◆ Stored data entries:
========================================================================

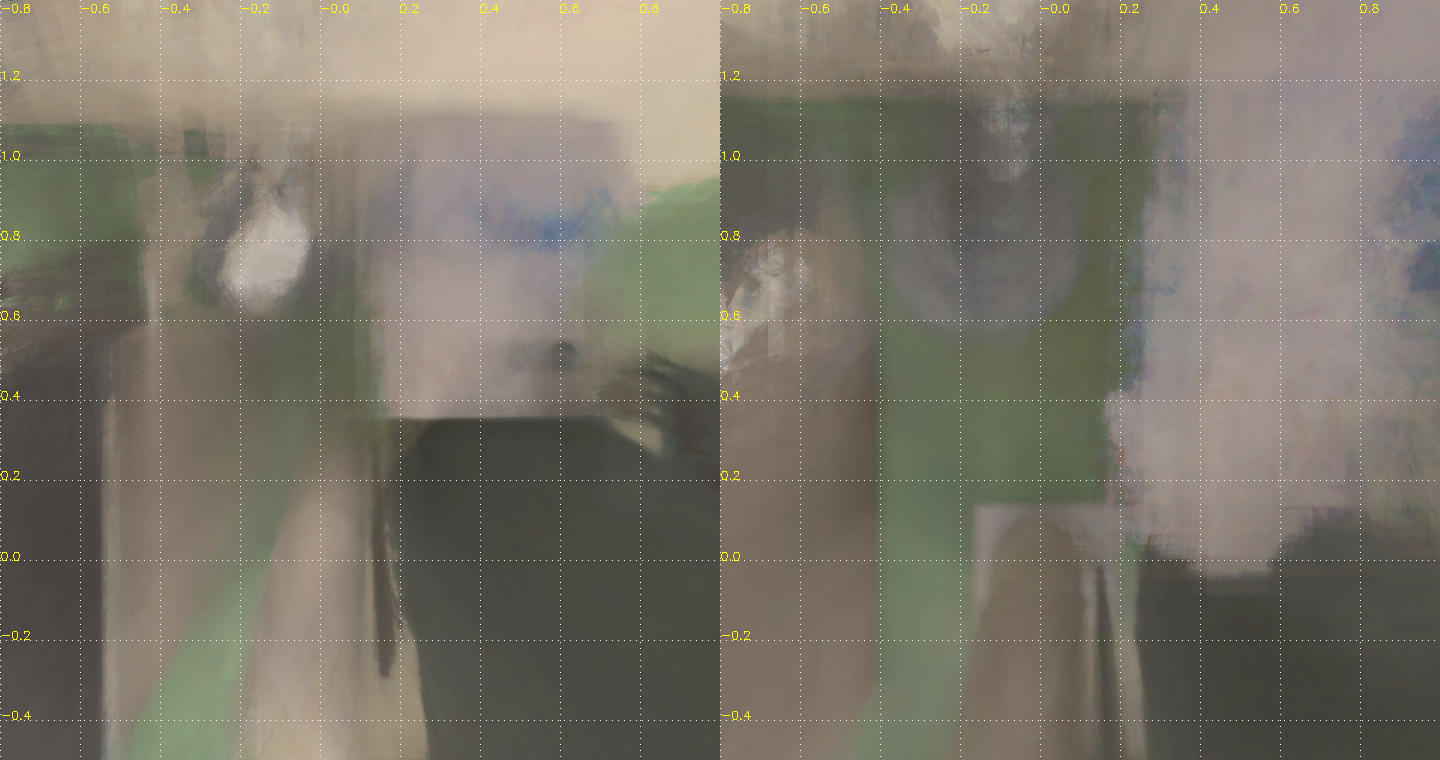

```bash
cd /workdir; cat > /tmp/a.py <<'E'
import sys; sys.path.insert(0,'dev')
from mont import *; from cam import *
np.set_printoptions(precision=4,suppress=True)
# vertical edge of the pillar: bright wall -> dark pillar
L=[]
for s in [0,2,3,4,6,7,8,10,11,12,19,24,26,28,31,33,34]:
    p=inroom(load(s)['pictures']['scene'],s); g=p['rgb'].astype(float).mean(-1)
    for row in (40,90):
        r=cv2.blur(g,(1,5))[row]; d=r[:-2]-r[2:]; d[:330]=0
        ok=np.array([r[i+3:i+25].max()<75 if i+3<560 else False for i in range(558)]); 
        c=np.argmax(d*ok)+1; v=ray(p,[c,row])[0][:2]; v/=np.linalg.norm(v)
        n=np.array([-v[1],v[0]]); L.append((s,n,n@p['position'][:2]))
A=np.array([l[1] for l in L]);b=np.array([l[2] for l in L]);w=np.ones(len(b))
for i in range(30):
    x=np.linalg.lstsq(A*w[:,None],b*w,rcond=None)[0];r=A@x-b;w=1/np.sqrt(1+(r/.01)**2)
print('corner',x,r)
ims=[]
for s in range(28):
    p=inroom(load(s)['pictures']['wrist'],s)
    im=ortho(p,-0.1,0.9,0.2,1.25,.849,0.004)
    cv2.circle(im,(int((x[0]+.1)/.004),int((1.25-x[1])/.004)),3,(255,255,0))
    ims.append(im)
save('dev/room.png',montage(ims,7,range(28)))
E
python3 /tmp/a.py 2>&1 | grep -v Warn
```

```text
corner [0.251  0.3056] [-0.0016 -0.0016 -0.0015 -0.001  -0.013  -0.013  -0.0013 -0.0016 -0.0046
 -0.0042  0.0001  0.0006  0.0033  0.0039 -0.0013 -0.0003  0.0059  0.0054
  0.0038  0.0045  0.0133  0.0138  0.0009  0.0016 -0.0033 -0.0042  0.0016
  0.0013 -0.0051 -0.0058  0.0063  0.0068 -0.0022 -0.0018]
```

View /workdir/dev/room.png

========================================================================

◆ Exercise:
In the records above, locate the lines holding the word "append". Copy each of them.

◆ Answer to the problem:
        n=np.array([-v[1],v[0]]); L.append((s,n,n@p['position'][:2]))
    ims.append(im)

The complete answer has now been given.